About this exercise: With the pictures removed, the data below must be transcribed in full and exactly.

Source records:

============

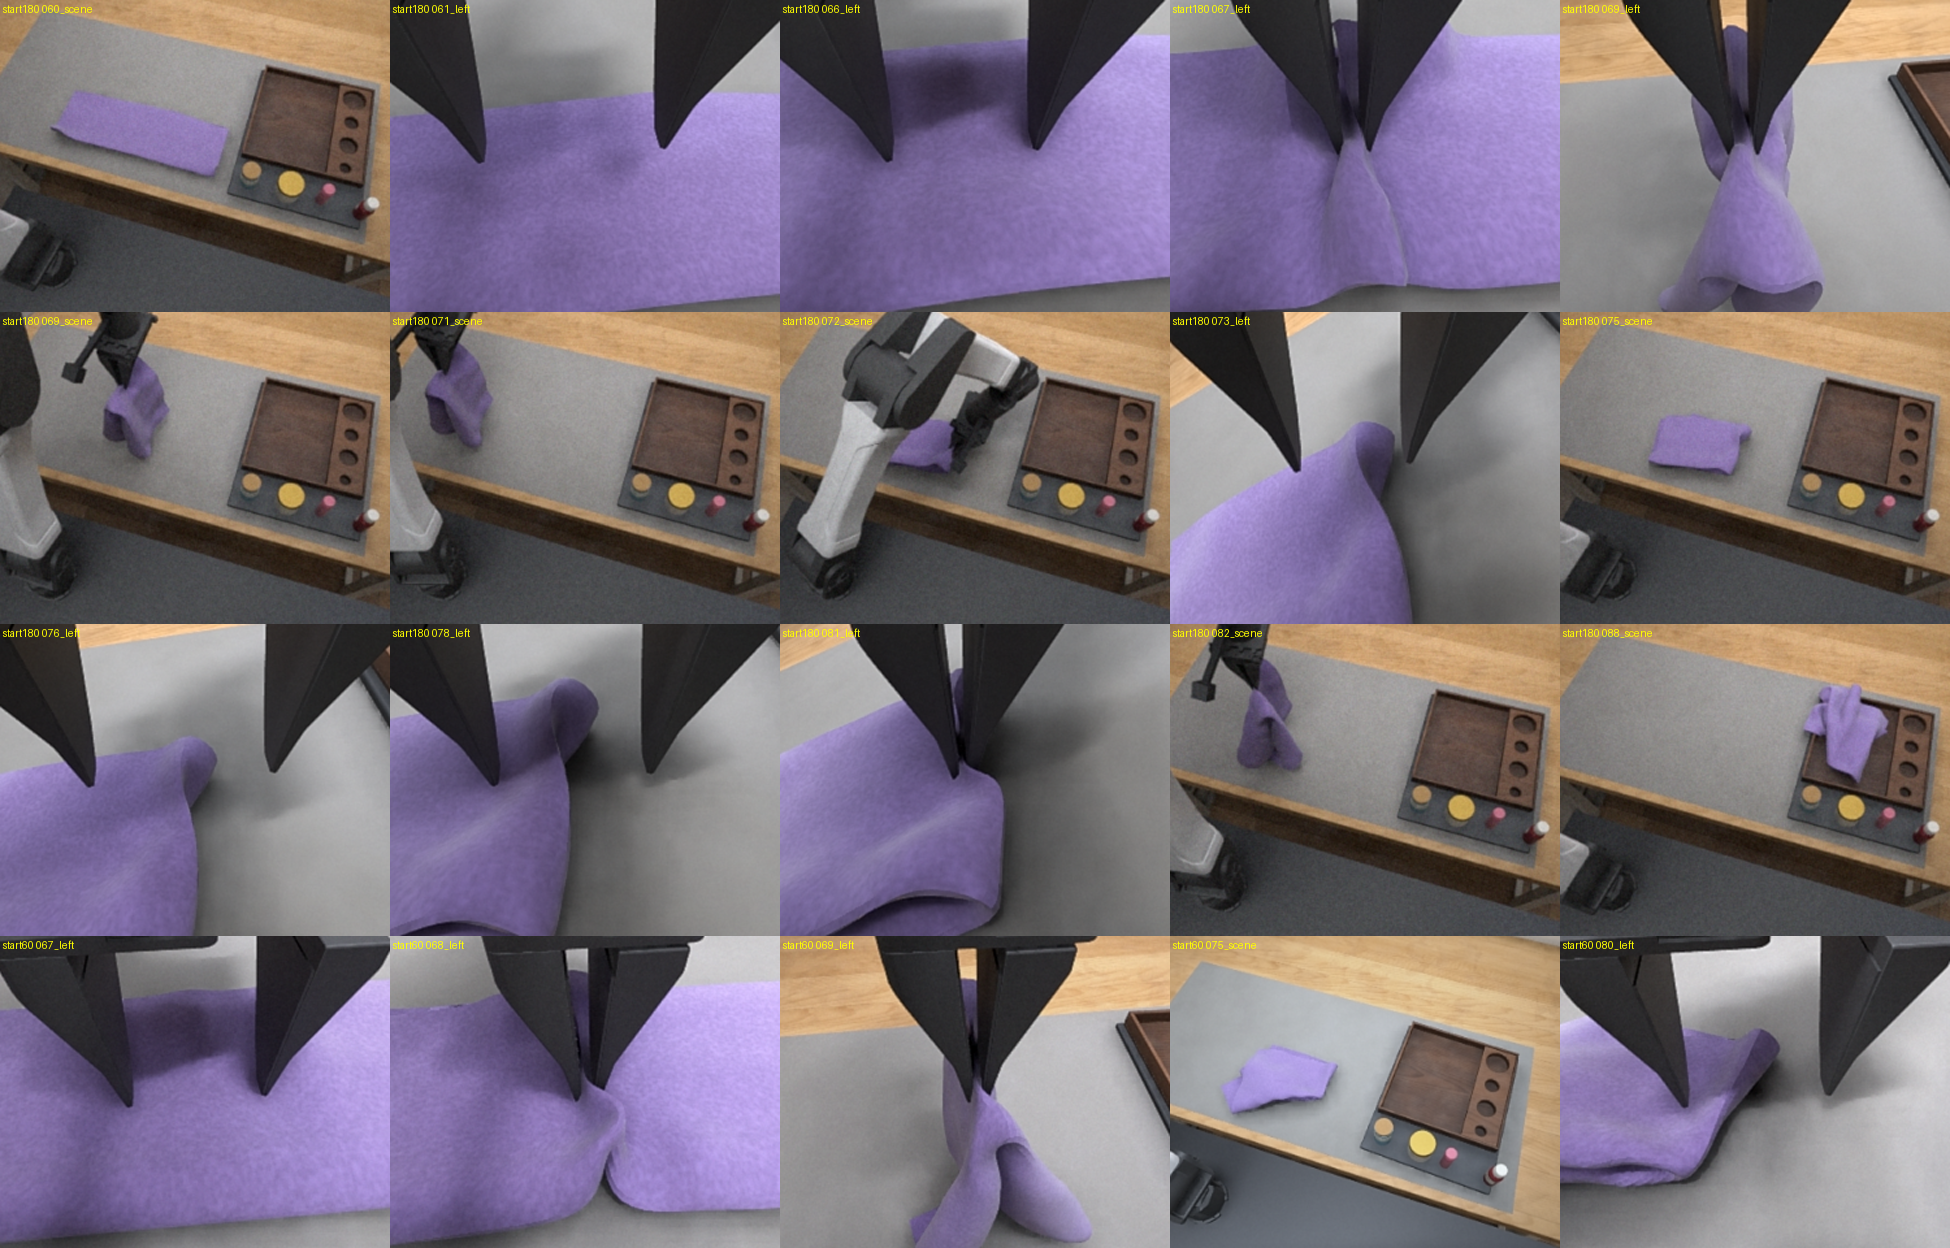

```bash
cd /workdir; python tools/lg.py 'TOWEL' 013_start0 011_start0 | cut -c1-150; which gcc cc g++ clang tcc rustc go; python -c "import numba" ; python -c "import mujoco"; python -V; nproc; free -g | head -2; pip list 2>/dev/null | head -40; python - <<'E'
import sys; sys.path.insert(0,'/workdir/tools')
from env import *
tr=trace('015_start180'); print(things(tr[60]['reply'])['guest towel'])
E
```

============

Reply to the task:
```bash
cd /workdir; python tools/lg.py 'TOWEL' 013_start0 011_start0 | cut -c1-150; which gcc cc g++ clang tcc rustc go; python -c "import numba" ; python -c "import mujoco"; python -V; nproc; free -g | head -2; pip list 2>/dev/null | head -40; python - <<'E'
import sys; sys.path.insert(0,'/workdir/tools')
from env import *
tr=trace('015_start180'); print(things(tr[60]['reply'])['guest towel'])
E
```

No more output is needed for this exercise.